What does your day job as both General Counsel and Office of Purpose for Fujitsu – driving diversity, equality and inclusion involve and how do you manage both roles?
As General Counsel in NZ, I oversee a small, full-service in-house team, and sit on the NZ Leadership Team. This means my team and I touch most aspects of the business and have the ability to integrate the diversity, equity and inclusion aspects into all of the facets of our business. This has become more natural over the past two years with the increased focus on people and really ignited my passion for working in this space. Having a voice as a trusted advisor in our business has assisted me with being able to influence and heighten the awareness of the Fujitsu business with regard to diversity and inclusion. For me, it is really integrating my two hats together so that everything I advise on has a diversity and inclusion flavour.
How do you coordinate across a globally distributed legal function to ensure consistency of approach and advice?
Since I joined Fujitsu, we have operated in a distributed team across Oceania, and more recently we have operated in an APAC environment. Recently there has been an increased focus on connecting with our colleagues globally as we work to become One Team. This of course brings challenges, not least of which are local law and customs. However, initiatives such as global projects (which are performed by a team and rolled out globally) and the creation of a global playbook help us to align our approaches across different jurisdictions and also be able to learn from approaches in other countries.
What have been your most recent challenges as General Counsel and how did you address these?

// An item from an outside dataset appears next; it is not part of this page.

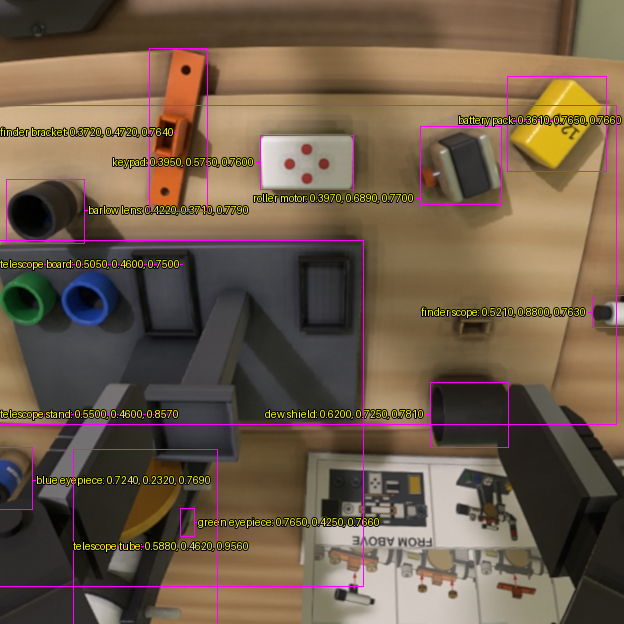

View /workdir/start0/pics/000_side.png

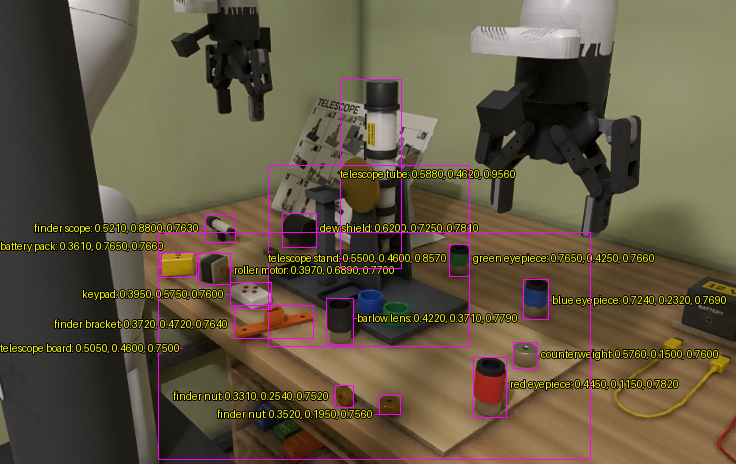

My greatest challenge this year has been making sure that I prioritise my mental health. It can be so easy for us (especially while we are working at home) to keep working and forget that as lawyers, we are also people. This means switching off sometimes and letting people know you are not available, which can be difficult when there are business priorities that need attention. I make sure I take some time every day to get outside without my phone. That’s usually a walk with my dog. It’s the time I use to get away from being contactable, be present and just enjoy her company.
What are some of the trends that you're seeing in the in-house legal profession and how do you see it evolving?
I see the in-house legal profession becoming a much more highly respected and more influential and integrated function in day-to-day business operations. This is due to the increasingly regulated markets that we work in (across all sectors) and the additional compliance burdens being placed on organisations. Businesses tend to have a greater reliance on their in-house teams who have a deep understanding of their businesses and recognise the value they bring to ensure that they remain legally compliant. This fosters a greater appreciation of the value that in-house lawyers can add, and really cements the role as one of Trusted Advisor.
What is the one piece of technology (either current or yet to be created) that would make your day job easier?
I am always looking for ways to reduce administration efforts. This helps us all to focus on high-value work. I would love a piece of technology that could bring all of your systems together into one place so you don’t have to duplicate information everywhere; when you put it into one place, it automatically populates into all of the other places that it is needed – what a difference that would make!